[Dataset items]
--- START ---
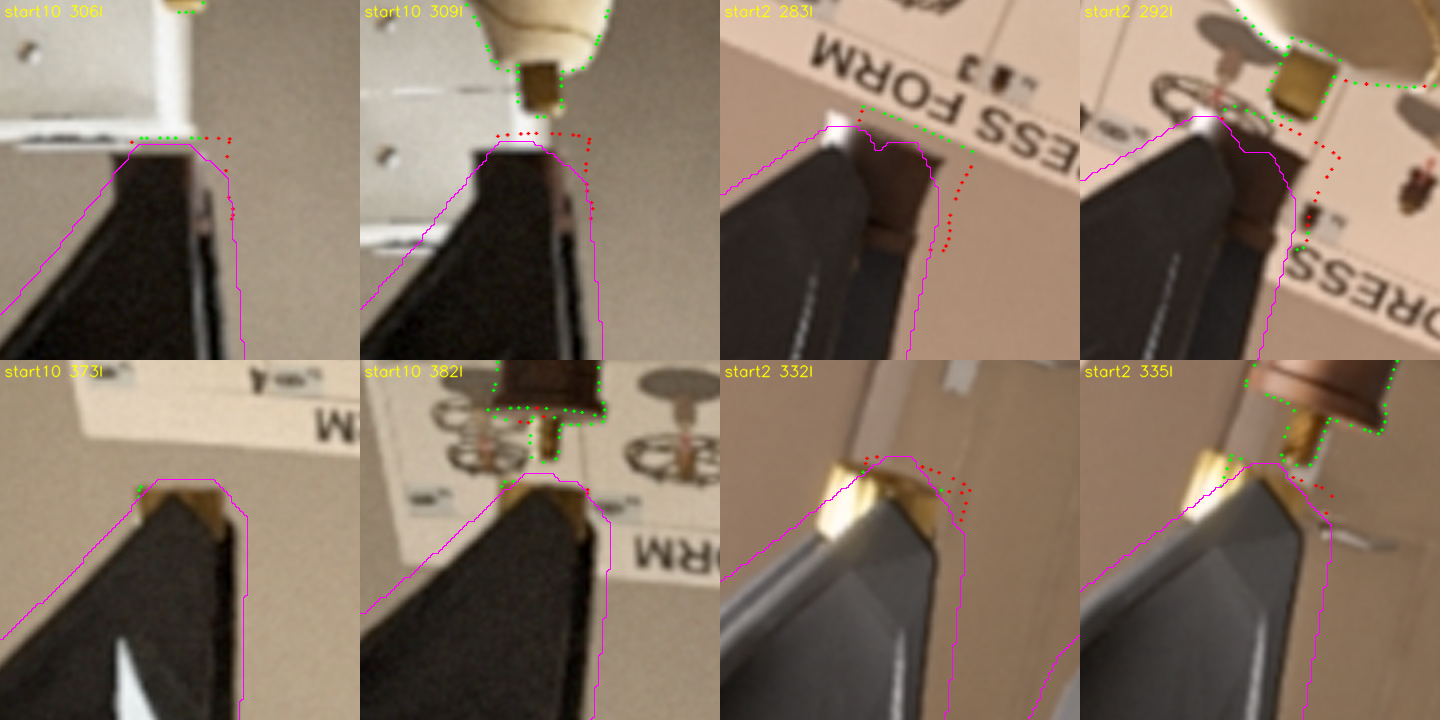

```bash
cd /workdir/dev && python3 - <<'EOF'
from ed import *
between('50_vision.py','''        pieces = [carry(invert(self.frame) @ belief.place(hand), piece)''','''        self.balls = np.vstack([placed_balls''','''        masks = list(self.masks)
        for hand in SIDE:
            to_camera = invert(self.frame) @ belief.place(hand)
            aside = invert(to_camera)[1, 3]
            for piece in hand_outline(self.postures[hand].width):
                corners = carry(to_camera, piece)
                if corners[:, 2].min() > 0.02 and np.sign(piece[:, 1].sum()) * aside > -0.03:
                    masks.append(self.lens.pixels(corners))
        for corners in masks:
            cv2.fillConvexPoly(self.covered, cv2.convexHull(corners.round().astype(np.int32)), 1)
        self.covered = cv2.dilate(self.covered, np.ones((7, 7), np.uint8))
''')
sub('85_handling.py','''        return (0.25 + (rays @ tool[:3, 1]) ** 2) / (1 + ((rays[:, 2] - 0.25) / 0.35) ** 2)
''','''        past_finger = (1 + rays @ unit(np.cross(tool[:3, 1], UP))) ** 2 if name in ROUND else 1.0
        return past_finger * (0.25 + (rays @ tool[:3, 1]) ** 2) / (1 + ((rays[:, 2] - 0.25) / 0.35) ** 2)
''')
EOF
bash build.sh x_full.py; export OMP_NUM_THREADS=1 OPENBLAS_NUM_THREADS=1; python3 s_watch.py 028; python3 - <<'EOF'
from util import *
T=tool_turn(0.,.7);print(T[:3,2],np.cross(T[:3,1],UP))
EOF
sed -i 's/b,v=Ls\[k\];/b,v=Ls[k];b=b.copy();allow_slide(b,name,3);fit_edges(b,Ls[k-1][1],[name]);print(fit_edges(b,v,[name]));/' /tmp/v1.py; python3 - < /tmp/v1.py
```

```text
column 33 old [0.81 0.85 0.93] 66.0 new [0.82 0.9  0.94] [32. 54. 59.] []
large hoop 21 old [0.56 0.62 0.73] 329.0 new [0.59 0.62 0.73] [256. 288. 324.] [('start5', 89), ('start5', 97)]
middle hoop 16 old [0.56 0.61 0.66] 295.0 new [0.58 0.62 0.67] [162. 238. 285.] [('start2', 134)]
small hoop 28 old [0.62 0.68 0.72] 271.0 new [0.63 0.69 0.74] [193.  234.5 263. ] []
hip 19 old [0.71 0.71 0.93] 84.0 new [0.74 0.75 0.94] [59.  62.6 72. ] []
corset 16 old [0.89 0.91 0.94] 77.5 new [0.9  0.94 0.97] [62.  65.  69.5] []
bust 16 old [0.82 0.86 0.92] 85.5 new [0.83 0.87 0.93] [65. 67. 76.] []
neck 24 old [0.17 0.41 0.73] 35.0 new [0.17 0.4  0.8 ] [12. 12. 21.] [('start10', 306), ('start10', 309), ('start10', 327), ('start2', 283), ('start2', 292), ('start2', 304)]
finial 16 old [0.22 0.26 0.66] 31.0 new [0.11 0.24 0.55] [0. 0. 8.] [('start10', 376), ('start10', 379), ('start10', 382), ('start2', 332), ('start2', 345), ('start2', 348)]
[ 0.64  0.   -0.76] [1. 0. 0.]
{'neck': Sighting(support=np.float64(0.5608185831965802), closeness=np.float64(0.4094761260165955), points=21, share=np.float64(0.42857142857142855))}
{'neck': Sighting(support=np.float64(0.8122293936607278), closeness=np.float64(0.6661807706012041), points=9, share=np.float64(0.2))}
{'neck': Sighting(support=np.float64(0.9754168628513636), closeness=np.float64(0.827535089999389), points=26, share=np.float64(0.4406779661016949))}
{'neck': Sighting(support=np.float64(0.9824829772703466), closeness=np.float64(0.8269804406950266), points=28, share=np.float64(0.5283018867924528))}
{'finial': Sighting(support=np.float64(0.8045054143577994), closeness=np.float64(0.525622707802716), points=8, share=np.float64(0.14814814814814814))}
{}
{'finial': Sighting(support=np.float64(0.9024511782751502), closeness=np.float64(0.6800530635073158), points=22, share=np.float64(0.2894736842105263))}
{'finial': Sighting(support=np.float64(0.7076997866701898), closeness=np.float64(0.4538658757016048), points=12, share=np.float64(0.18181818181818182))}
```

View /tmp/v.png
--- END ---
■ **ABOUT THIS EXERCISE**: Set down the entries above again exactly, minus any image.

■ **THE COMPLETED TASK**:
```bash
cd /workdir/dev && python3 - <<'EOF'
from ed import *
between('50_vision.py','''        pieces = [carry(invert(self.frame) @ belief.place(hand), piece)''','''        self.balls = np.vstack([placed_balls''','''        masks = list(self.masks)
        for hand in SIDE:
            to_camera = invert(self.frame) @ belief.place(hand)
            aside = invert(to_camera)[1, 3]
            for piece in hand_outline(self.postures[hand].width):
                corners = carry(to_camera, piece)
                if corners[:, 2].min() > 0.02 and np.sign(piece[:, 1].sum()) * aside > -0.03:
                    masks.append(self.lens.pixels(corners))
        for corners in masks:
            cv2.fillConvexPoly(self.covered, cv2.convexHull(corners.round().astype(np.int32)), 1)
        self.covered = cv2.dilate(self.covered, np.ones((7, 7), np.uint8))
''')
sub('85_handling.py','''        return (0.25 + (rays @ tool[:3, 1]) ** 2) / (1 + ((rays[:, 2] - 0.25) / 0.35) ** 2)
''','''        past_finger = (1 + rays @ unit(np.cross(tool[:3, 1], UP))) ** 2 if name in ROUND else 1.0
        return past_finger * (0.25 + (rays @ tool[:3, 1]) ** 2) / (1 + ((rays[:, 2] - 0.25) / 0.35) ** 2)
''')
EOF
bash build.sh x_full.py; export OMP_NUM_THREADS=1 OPENBLAS_NUM_THREADS=1; python3 s_watch.py 028; python3 - <<'EOF'
from util import *
T=tool_turn(0.,.7);print(T[:3,2],np.cross(T[:3,1],UP))
EOF
sed -i 's/b,v=Ls\[k\];/b,v=Ls[k];b=b.copy();allow_slide(b,name,3);fit_edges(b,Ls[k-1][1],[name]);print(fit_edges(b,v,[name]));/' /tmp/v1.py; python3 - < /tmp/v1.py
```

```text
column 33 old [0.81 0.85 0.93] 66.0 new [0.82 0.9  0.94] [32. 54. 59.] []
large hoop 21 old [0.56 0.62 0.73] 329.0 new [0.59 0.62 0.73] [256. 288. 324.] [('start5', 89), ('start5', 97)]
middle hoop 16 old [0.56 0.61 0.66] 295.0 new [0.58 0.62 0.67] [162. 238. 285.] [('start2', 134)]
small hoop 28 old [0.62 0.68 0.72] 271.0 new [0.63 0.69 0.74] [193.  234.5 263. ] []
hip 19 old [0.71 0.71 0.93] 84.0 new [0.74 0.75 0.94] [59.  62.6 72. ] []
corset 16 old [0.89 0.91 0.94] 77.5 new [0.9  0.94 0.97] [62.  65.  69.5] []
bust 16 old [0.82 0.86 0.92] 85.5 new [0.83 0.87 0.93] [65. 67. 76.] []
neck 24 old [0.17 0.41 0.73] 35.0 new [0.17 0.4  0.8 ] [12. 12. 21.] [('start10', 306), ('start10', 309), ('start10', 327), ('start2', 283), ('start2', 292), ('start2', 304)]
finial 16 old [0.22 0.26 0.66] 31.0 new [0.11 0.24 0.55] [0. 0. 8.] [('start10', 376), ('start10', 379), ('start10', 382), ('start2', 332), ('start2', 345), ('start2', 348)]
[ 0.64  0.   -0.76] [1. 0. 0.]
{'neck': Sighting(support=np.float64(0.5608185831965802), closeness=np.float64(0.4094761260165955), points=21, share=np.float64(0.42857142857142855))}
{'neck': Sighting(support=np.float64(0.8122293936607278), closeness=np.float64(0.6661807706012041), points=9, share=np.float64(0.2))}
{'neck': Sighting(support=np.float64(0.9754168628513636), closeness=np.float64(0.827535089999389), points=26, share=np.float64(0.4406779661016949))}
{'neck': Sighting(support=np.float64(0.9824829772703466), closeness=np.float64(0.8269804406950266), points=28, share=np.float64(0.5283018867924528))}
{'finial': Sighting(support=np.float64(0.8045054143577994), closeness=np.float64(0.525622707802716), points=8, share=np.float64(0.14814814814814814))}
{}
{'finial': Sighting(support=np.float64(0.9024511782751502), closeness=np.float64(0.6800530635073158), points=22, share=np.float64(0.2894736842105263))}
{'finial': Sighting(support=np.float64(0.7076997866701898), closeness=np.float64(0.4538658757016048), points=12, share=np.float64(0.18181818181818182))}
```

View /tmp/v.png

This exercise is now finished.